Our personal trainer in West Hartford Connecticut feels that we should be eating more complex carbs and fewer simple carbs. What’s the difference?
We have heard it so many times: Carbs make you fat.
But we asked our personal trainer in West Hartford Connecticut to shed some light on this debate.
Should we not eat carbs?
If we should eat carbs, how much and what kind? Are all carbs created equal?
There are a few schools of thought on carbohydrates, says our West Hartford Connecticut personal trainer.
And there is an argument to be made on both sides: pro-carbs and anti-carbs.
First, what are carbohydrates? They are the sugars, starches and fibers in grains, vegetables, fruits and milk products. Essentially, these macronutrients are the body’s main source of energy. They are important to life.
“I would never tell a client to not eat carbs,” says our West Hartford Connecticut personal trainer. “It’s not safe to cut out an entire class of macronutrients (along with protein and fats). Your body needs them.”
He goes on to say that carbs are necessary for proper functioning of the body.
Carbs provide fuel for the central nervous system and energy for working muscles. Additionally, they prevent protein from being used as an energy source, and they enable fat metabolism.

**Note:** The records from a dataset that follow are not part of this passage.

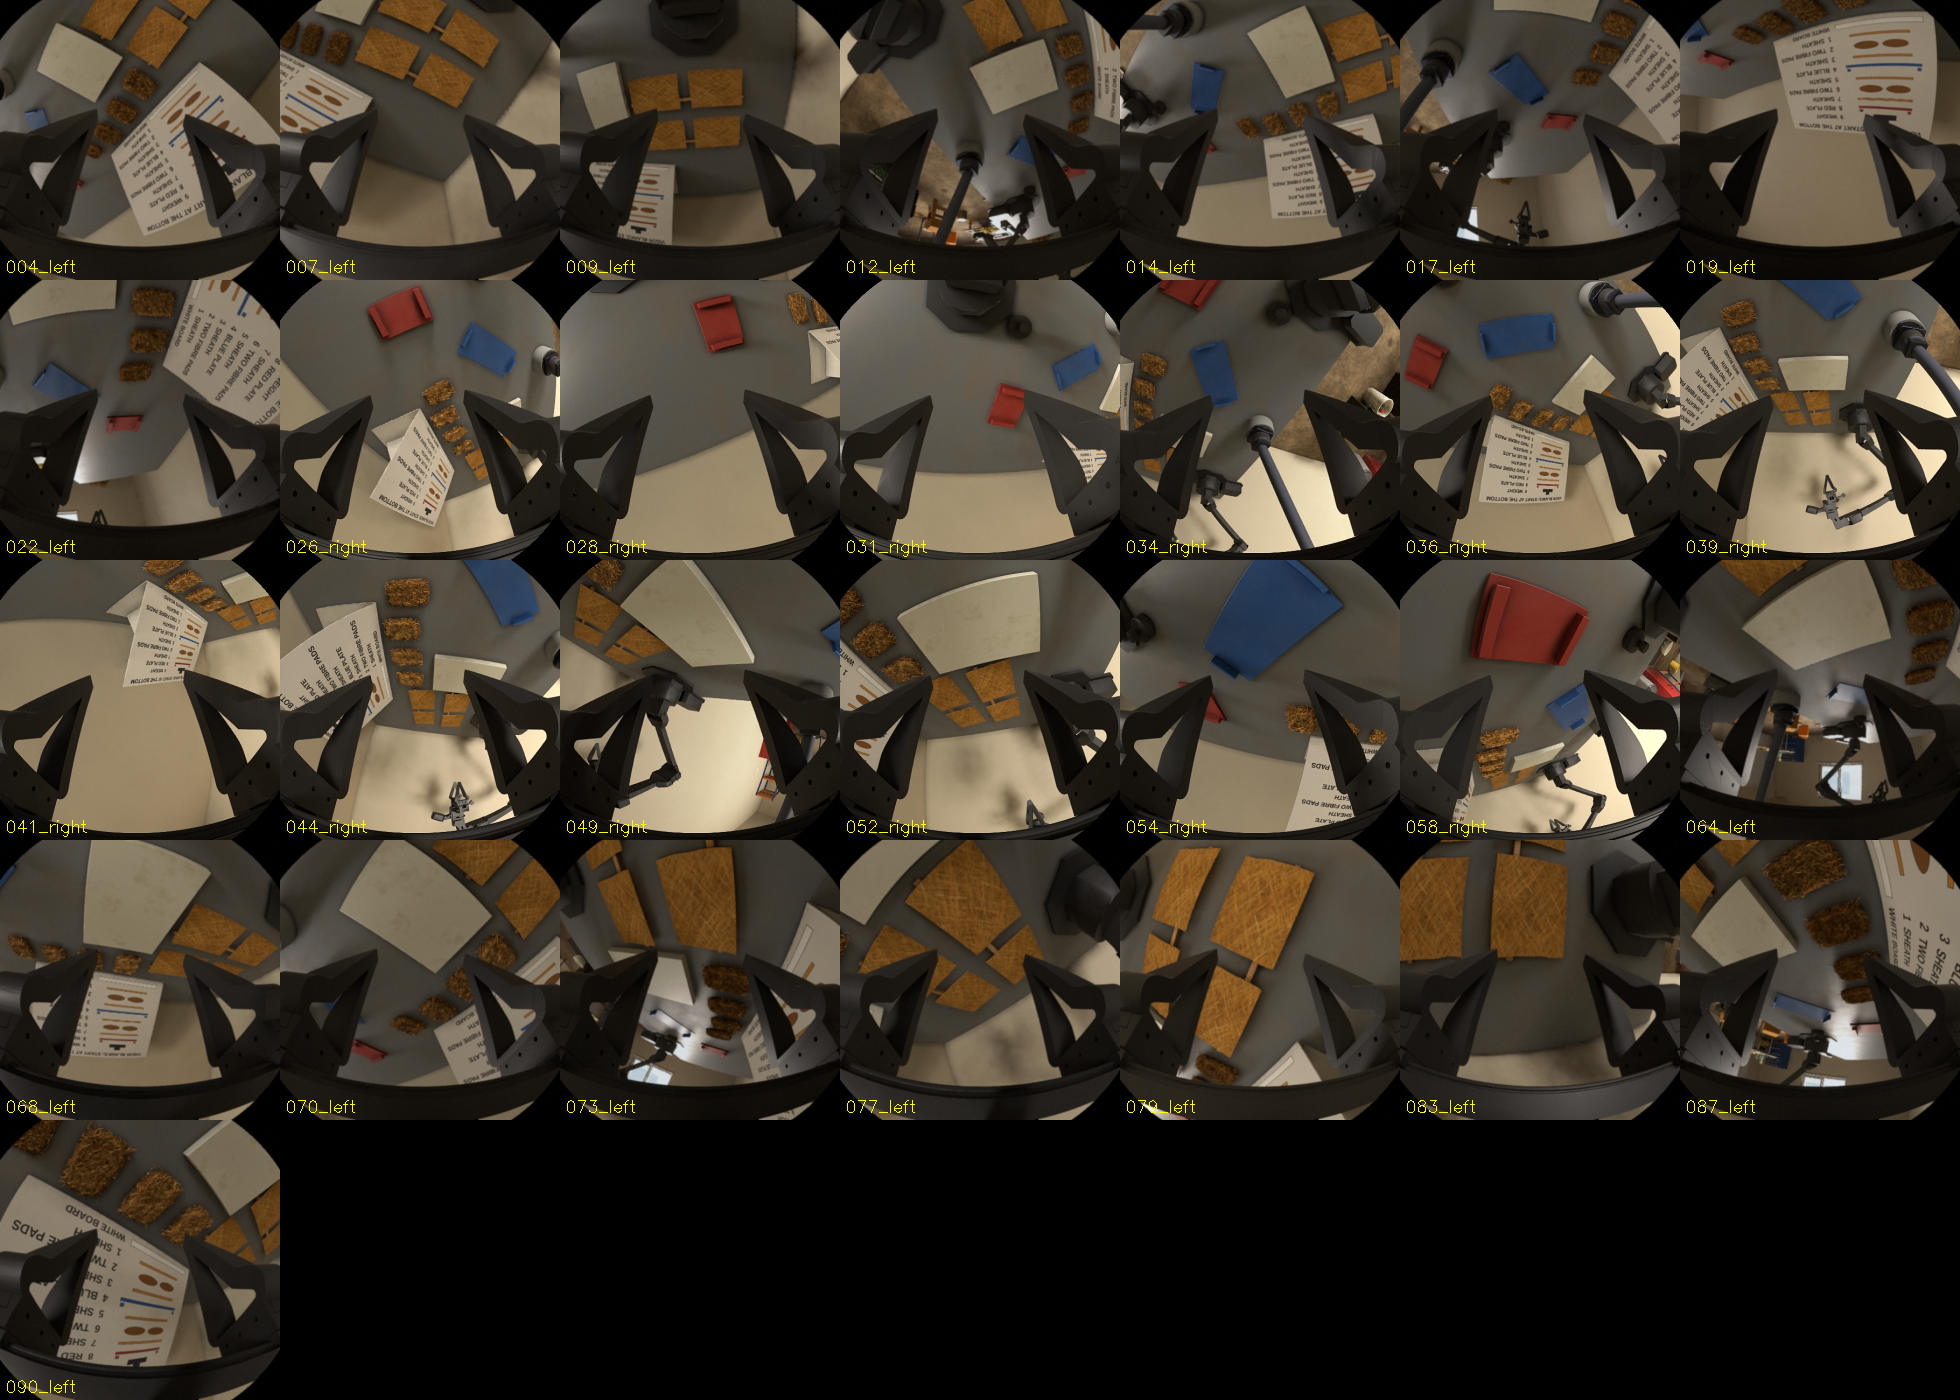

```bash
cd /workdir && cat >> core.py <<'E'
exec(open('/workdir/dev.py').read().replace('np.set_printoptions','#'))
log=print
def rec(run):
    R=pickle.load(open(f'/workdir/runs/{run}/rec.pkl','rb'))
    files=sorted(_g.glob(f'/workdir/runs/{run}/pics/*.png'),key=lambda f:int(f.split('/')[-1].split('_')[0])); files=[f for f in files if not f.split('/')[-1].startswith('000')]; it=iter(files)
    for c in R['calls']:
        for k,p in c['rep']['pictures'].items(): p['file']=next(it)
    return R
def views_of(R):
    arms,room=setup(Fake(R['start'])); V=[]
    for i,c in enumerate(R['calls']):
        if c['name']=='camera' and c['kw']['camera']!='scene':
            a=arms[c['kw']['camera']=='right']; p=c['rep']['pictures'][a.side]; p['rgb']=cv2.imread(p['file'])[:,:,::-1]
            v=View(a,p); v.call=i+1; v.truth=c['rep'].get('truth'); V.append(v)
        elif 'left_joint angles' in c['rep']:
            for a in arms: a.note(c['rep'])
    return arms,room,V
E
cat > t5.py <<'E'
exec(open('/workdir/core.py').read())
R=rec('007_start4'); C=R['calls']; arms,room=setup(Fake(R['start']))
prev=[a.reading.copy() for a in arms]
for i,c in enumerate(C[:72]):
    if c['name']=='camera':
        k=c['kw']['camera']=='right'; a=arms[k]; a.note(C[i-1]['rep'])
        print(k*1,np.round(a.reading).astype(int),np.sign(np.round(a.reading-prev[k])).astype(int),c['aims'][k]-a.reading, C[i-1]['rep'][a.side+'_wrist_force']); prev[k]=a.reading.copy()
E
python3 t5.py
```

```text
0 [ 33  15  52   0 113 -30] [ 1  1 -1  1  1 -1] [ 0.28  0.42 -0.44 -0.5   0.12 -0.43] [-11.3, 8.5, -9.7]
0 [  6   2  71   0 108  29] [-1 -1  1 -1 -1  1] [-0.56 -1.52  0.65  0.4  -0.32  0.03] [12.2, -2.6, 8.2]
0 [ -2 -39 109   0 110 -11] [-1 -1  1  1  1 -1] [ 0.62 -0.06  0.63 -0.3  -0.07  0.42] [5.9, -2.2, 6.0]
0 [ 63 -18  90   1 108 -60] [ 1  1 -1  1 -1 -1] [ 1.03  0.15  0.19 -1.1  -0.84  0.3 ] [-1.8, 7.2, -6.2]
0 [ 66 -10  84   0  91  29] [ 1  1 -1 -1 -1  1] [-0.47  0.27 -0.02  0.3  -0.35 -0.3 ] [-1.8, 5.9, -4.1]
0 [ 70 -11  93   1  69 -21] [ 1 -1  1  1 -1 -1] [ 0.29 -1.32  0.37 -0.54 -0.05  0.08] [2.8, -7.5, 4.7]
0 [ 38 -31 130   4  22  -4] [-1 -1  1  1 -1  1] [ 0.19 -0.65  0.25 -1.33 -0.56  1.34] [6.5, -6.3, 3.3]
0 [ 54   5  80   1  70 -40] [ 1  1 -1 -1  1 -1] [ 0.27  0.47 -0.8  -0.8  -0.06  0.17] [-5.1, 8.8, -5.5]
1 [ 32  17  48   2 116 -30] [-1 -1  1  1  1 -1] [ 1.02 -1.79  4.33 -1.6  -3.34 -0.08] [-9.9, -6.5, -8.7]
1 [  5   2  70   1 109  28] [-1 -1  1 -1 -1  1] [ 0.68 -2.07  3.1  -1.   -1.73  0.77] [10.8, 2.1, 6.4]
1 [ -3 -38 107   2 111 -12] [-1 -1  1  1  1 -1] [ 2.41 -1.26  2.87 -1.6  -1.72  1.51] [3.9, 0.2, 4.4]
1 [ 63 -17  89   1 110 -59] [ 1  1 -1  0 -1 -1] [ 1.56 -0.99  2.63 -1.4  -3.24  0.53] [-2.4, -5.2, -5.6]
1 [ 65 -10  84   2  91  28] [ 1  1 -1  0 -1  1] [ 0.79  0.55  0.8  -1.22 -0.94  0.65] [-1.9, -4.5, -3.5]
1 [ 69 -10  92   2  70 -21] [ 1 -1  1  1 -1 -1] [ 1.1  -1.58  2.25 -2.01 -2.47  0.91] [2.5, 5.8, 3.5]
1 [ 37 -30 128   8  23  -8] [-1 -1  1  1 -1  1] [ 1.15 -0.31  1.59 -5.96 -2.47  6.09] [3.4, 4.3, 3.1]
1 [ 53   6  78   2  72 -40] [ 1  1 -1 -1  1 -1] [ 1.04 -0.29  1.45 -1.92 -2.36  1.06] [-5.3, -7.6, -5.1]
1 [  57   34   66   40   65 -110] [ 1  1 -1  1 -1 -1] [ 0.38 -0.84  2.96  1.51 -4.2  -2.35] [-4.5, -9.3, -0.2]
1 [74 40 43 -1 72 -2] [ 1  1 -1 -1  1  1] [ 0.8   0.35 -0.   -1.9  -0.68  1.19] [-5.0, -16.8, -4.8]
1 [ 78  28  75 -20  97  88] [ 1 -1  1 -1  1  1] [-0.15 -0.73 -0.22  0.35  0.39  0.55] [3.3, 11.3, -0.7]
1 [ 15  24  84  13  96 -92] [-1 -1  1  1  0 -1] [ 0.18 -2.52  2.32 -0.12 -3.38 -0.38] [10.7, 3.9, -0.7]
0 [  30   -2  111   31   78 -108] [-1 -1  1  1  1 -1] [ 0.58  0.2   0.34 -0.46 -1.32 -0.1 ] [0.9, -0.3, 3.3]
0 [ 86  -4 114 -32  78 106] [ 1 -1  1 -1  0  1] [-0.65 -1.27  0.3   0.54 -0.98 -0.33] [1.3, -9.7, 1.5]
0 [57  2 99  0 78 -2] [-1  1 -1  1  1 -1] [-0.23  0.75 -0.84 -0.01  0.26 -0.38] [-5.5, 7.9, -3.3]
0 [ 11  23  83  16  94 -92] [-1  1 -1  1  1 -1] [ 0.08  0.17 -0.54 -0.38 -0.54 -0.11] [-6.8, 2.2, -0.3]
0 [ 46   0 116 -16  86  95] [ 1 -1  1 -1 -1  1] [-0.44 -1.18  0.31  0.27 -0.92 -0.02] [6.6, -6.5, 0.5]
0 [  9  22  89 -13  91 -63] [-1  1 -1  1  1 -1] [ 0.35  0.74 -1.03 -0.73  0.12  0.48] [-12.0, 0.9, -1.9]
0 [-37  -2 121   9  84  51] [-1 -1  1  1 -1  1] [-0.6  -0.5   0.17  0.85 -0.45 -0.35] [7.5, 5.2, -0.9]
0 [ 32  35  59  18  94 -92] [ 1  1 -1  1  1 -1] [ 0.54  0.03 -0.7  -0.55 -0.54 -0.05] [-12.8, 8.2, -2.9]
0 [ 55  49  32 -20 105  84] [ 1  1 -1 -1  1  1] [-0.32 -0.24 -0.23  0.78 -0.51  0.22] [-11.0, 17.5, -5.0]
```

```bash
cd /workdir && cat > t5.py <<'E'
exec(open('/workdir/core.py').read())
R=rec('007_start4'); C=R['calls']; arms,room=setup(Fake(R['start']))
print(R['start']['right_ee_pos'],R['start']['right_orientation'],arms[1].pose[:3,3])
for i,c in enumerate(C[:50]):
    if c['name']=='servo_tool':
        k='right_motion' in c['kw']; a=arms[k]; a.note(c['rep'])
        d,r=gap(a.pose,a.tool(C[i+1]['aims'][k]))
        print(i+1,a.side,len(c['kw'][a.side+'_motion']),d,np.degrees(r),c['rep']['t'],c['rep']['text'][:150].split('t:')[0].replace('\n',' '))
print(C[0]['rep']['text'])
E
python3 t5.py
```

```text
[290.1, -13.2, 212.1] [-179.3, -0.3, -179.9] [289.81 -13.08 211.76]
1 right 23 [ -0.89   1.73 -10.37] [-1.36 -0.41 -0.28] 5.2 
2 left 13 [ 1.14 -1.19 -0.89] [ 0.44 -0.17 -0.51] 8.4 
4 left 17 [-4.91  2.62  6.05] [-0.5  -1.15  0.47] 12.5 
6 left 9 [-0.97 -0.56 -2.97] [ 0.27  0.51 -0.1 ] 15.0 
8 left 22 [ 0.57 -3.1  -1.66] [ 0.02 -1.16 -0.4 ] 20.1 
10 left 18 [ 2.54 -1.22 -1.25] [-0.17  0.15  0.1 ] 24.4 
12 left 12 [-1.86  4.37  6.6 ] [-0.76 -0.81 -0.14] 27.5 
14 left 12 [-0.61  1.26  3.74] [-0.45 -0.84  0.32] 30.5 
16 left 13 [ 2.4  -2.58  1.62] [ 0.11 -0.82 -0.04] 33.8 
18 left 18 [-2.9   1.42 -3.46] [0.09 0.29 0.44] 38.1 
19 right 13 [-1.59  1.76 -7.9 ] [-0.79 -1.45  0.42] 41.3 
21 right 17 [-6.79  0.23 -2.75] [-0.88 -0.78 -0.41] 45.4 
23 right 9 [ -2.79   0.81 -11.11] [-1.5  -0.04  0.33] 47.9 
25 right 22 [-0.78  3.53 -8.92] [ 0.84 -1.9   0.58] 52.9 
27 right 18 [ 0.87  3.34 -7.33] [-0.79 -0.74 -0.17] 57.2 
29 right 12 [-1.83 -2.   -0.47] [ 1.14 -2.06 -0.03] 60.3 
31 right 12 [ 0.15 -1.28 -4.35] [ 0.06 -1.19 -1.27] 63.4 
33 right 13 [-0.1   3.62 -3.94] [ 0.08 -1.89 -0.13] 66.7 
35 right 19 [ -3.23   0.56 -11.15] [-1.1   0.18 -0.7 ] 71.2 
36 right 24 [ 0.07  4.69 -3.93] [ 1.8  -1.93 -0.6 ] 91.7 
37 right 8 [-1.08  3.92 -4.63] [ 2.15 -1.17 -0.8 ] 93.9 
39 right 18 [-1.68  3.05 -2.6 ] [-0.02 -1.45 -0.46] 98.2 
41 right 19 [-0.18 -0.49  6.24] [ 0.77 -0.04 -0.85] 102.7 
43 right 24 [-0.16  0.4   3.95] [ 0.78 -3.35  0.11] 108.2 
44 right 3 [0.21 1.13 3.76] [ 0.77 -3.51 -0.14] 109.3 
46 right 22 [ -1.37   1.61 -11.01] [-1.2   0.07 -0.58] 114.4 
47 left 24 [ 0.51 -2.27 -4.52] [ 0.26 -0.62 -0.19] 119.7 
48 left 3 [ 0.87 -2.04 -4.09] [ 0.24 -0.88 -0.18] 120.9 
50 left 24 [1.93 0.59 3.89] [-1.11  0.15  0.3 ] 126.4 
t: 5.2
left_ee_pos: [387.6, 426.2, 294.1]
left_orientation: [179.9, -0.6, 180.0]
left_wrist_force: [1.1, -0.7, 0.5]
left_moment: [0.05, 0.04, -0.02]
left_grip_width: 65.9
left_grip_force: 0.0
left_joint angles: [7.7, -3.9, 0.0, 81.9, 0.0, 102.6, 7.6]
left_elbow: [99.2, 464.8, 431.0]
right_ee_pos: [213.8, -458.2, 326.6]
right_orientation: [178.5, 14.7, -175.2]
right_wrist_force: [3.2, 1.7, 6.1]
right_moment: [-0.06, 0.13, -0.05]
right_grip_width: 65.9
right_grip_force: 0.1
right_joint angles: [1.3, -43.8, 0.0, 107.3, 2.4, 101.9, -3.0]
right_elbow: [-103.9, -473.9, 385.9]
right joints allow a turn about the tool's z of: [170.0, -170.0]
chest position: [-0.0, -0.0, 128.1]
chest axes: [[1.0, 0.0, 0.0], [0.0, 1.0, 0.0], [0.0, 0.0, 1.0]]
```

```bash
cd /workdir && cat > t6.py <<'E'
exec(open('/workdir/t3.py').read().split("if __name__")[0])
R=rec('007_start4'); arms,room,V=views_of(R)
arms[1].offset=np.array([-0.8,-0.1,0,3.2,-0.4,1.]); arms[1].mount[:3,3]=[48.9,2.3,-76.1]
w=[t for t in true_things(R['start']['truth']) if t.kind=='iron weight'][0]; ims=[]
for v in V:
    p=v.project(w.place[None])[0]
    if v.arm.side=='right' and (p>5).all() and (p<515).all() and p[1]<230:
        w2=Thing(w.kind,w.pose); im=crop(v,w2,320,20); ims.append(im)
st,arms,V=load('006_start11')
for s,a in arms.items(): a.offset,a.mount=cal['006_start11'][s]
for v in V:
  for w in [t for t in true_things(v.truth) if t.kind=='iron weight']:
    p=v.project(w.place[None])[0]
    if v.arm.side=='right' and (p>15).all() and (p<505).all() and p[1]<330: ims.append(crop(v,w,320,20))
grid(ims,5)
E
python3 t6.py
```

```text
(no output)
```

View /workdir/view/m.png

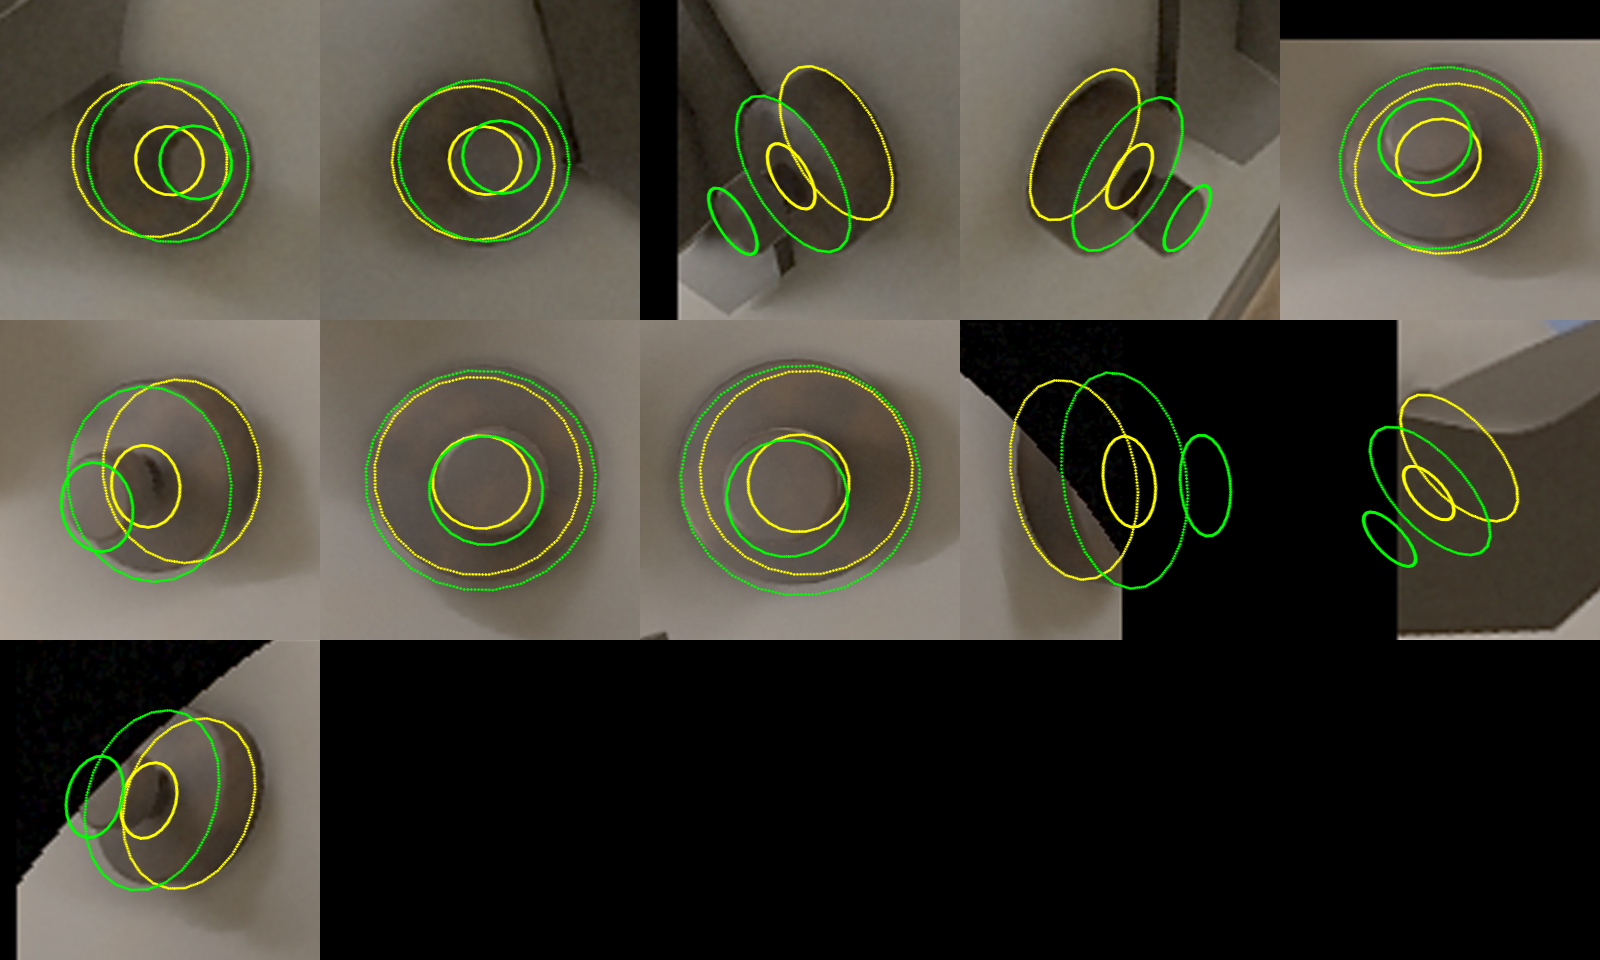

Simple carbohydrates are broken down more quickly and are more easily and readily digested. The body does not have to work to break them down. As a result, simple carbs may not lead to satiation, or a feeling of fullness.
Our West Hartford Connecticut personal trainer tells us that simple carbs are found in sugar, fruits, milk, but they are also found in processed foods, like syrups and candy, juice drinks and soda. Often, these simple carbs are labeled “empty calories” because they provide very little nutrition.
They can also wreak havoc on your digestive system.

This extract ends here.